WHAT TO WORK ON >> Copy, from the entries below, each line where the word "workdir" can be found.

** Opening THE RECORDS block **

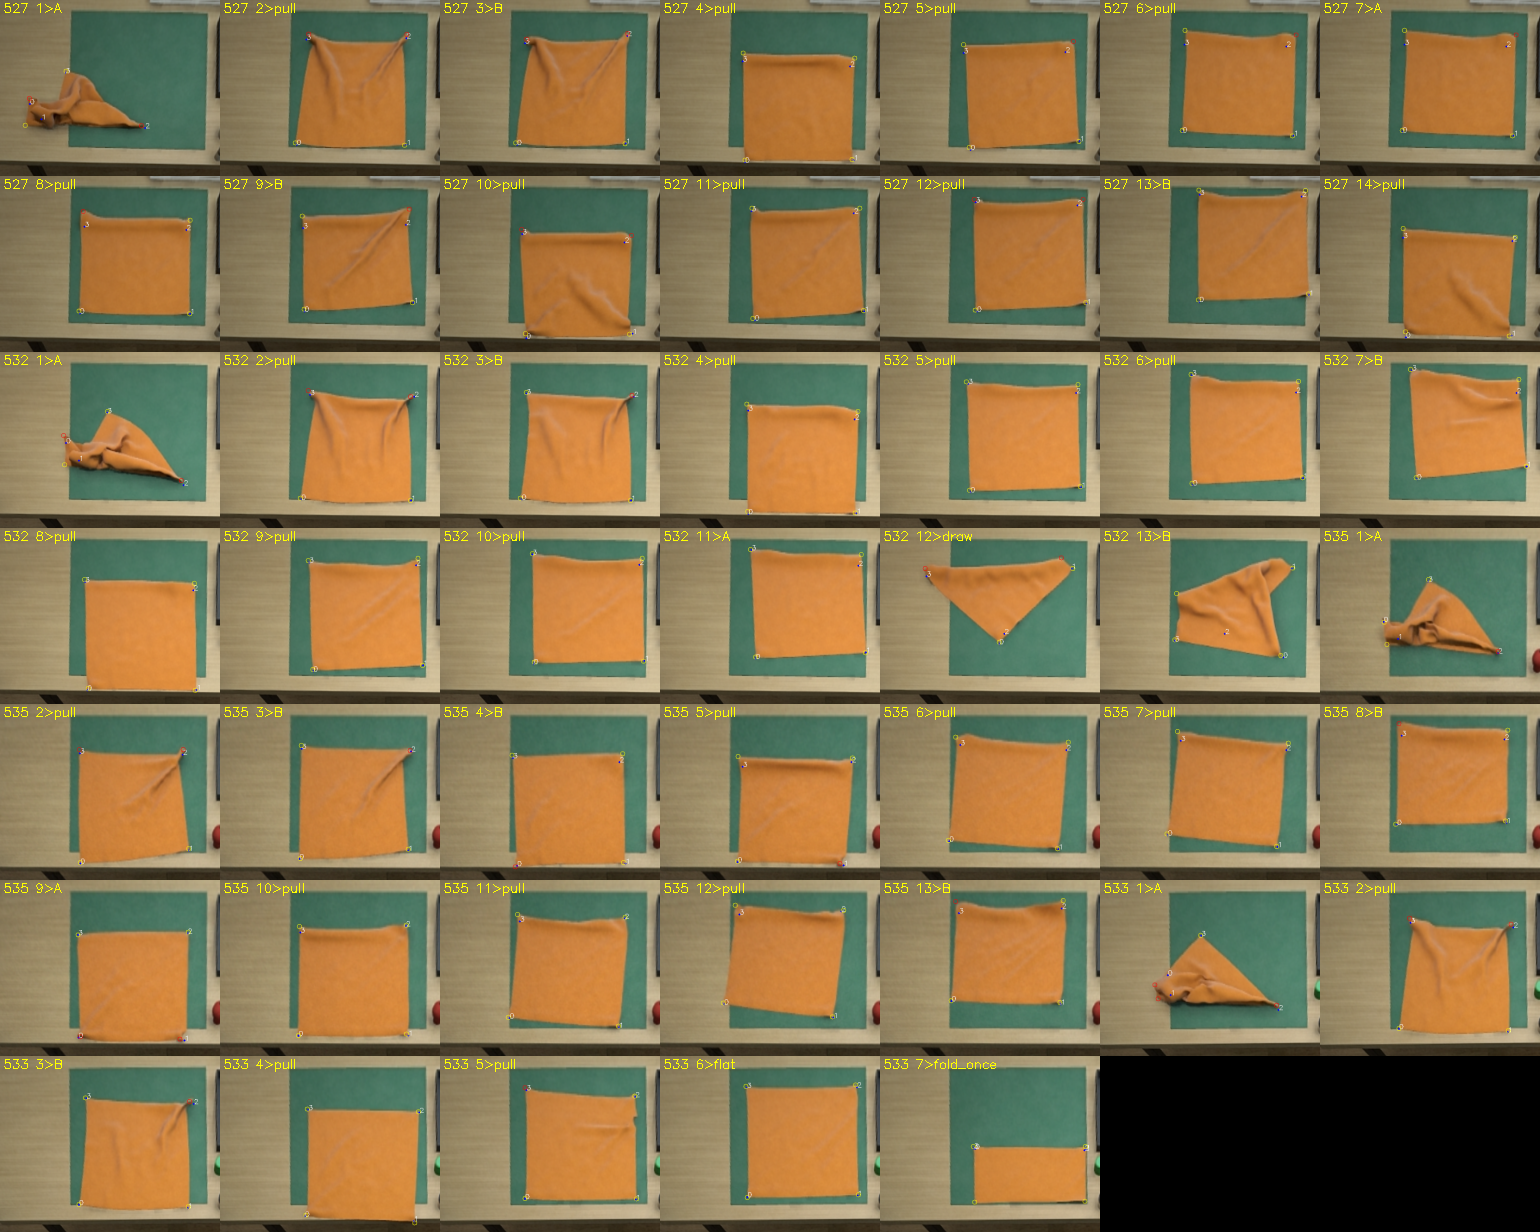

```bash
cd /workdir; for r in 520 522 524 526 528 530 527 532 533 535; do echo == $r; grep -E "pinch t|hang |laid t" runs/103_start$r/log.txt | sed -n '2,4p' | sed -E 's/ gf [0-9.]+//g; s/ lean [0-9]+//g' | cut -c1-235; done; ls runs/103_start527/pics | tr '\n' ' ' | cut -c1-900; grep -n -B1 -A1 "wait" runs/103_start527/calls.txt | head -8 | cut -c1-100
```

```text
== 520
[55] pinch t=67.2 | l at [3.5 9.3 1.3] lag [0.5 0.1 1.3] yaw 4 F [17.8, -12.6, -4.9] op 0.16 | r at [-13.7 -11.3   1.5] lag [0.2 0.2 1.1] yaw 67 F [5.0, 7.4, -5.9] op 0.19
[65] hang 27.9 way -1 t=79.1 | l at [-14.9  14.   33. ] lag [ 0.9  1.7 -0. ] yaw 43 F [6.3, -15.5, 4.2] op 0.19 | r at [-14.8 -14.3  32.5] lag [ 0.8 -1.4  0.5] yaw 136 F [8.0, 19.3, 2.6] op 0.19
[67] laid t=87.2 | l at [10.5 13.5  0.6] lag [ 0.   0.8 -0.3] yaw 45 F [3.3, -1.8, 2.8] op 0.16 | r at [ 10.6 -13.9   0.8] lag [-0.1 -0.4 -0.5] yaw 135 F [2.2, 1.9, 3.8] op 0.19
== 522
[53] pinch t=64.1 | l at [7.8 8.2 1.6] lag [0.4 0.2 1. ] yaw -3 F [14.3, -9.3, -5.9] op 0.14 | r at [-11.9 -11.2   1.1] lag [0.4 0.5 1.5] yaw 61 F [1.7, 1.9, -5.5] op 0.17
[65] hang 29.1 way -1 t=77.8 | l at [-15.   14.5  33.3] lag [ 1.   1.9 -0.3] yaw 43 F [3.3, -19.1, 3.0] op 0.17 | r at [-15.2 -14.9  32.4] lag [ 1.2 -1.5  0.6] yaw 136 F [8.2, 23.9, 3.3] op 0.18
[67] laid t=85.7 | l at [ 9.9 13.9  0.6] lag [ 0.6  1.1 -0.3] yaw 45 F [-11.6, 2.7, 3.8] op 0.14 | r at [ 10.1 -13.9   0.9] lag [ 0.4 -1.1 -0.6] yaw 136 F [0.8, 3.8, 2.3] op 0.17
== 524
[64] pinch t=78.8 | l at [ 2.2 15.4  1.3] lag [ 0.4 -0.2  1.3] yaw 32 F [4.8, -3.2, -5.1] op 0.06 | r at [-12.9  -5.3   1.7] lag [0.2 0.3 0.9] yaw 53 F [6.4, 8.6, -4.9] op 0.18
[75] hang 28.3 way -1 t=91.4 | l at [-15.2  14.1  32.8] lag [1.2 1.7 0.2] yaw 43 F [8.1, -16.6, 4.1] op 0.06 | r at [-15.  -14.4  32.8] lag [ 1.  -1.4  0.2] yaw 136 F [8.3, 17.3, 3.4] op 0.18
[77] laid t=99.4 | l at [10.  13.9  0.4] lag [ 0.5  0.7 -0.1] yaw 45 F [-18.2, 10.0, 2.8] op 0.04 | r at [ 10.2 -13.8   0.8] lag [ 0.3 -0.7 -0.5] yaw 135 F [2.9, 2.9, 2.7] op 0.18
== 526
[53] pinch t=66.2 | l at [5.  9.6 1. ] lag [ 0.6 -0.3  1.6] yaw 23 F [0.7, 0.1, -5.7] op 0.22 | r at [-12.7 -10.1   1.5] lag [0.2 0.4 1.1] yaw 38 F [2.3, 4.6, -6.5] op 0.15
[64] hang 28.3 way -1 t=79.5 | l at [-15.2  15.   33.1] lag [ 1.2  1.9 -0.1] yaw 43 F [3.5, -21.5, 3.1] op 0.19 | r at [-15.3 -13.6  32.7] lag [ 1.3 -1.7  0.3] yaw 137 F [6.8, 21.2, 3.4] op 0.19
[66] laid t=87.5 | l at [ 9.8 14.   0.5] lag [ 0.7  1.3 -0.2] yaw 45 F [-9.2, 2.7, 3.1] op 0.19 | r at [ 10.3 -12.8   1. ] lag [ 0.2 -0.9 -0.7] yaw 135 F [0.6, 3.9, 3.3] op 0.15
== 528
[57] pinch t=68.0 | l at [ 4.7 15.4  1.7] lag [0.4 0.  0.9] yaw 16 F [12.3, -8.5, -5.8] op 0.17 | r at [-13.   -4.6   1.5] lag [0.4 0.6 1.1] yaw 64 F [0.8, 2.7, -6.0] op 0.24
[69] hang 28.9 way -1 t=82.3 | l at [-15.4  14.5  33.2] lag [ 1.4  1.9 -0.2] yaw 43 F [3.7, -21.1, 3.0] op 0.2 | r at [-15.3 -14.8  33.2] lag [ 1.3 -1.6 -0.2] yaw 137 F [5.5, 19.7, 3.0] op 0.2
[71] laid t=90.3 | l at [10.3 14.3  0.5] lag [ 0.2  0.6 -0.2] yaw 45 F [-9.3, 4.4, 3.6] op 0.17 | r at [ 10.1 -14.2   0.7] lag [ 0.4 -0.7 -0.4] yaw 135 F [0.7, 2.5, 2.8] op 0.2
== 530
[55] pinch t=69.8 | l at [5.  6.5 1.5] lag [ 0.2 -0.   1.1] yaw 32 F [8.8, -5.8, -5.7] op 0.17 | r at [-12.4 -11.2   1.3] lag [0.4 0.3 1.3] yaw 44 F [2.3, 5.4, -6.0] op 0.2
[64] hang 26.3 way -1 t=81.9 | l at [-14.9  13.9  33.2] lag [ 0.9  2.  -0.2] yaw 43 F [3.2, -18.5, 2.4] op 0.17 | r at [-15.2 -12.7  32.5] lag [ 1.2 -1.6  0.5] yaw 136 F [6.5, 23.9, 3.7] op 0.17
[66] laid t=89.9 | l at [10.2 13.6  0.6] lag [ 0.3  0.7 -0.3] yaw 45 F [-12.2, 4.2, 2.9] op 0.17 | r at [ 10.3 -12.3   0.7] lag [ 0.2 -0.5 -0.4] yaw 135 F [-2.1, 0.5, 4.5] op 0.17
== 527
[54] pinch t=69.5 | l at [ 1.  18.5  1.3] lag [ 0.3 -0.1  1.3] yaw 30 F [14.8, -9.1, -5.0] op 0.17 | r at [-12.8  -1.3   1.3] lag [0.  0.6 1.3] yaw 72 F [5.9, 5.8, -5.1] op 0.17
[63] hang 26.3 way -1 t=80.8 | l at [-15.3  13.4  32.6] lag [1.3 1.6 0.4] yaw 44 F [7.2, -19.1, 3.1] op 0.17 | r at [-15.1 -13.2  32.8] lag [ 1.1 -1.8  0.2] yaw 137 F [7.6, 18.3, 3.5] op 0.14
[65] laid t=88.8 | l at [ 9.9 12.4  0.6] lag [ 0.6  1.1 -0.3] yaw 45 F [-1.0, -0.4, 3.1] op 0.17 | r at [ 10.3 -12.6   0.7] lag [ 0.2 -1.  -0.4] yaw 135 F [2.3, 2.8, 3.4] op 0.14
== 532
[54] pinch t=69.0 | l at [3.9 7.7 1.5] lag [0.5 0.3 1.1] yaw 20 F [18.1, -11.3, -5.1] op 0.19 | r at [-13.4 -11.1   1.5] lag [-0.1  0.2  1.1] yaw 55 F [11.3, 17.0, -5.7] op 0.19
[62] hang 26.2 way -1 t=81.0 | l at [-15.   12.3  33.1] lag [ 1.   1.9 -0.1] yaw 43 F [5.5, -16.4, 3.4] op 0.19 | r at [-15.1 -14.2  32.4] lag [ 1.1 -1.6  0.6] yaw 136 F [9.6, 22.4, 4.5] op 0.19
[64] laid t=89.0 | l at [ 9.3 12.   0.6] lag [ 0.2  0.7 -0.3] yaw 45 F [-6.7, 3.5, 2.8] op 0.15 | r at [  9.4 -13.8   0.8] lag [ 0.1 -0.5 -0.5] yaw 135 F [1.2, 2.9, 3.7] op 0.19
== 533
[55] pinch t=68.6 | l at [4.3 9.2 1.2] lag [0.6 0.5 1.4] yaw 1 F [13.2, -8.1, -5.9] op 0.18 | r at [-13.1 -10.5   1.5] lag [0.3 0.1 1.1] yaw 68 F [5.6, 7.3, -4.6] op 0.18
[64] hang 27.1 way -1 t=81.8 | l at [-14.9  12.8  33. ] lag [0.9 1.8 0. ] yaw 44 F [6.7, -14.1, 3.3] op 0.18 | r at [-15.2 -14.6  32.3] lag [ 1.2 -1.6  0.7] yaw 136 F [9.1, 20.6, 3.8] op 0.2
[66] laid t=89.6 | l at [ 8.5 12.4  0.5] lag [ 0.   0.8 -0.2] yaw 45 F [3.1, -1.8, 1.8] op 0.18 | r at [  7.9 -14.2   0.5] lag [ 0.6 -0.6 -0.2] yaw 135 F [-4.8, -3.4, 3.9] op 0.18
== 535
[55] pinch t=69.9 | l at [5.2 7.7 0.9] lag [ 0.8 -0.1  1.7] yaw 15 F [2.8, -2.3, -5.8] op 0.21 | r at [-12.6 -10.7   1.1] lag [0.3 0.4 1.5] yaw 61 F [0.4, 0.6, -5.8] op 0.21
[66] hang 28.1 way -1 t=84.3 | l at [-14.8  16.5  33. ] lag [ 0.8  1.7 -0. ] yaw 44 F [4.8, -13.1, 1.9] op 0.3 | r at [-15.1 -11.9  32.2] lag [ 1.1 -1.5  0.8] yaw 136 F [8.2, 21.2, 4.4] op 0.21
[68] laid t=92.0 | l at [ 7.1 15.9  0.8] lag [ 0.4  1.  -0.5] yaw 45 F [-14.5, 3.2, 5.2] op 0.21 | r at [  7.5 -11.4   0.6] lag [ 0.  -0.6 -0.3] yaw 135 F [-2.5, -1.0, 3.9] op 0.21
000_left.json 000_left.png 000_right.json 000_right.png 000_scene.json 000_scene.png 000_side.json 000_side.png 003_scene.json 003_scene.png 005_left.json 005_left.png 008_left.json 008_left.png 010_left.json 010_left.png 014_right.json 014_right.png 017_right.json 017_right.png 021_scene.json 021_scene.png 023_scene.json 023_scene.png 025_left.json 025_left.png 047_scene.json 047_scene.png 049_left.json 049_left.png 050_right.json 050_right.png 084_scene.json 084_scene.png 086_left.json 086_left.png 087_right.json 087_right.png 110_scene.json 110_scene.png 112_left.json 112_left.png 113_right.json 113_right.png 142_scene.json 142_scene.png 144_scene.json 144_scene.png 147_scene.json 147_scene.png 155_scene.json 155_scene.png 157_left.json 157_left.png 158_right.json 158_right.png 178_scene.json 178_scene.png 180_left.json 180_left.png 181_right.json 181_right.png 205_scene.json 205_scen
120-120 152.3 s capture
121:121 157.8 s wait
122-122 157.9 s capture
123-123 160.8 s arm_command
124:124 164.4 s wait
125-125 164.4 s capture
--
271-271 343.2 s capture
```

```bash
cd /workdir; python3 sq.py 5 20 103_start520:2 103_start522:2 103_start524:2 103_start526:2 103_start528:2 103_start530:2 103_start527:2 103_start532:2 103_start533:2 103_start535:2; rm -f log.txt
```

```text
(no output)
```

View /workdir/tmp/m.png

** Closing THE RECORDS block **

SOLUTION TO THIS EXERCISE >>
cd /workdir; for r in 520 522 524 526 528 530 527 532 533 535; do echo == $r; grep -E "pinch t|hang |laid t" runs/103_start$r/log.txt | sed -n '2,4p' | sed -E 's/ gf [0-9.]+//g; s/ lean [0-9]+//g' | cut -c1-235; done; ls runs/103_start527/pics | tr '\n' ' ' | cut -c1-900; grep -n -B1 -A1 "wait" runs/103_start527/calls.txt | head -8 | cut -c1-100
cd /workdir; python3 sq.py 5 20 103_start520:2 103_start522:2 103_start524:2 103_start526:2 103_start528:2 103_start530:2 103_start527:2 103_start532:2 103_start533:2 103_start535:2; rm -f log.txt
View /workdir/tmp/m.png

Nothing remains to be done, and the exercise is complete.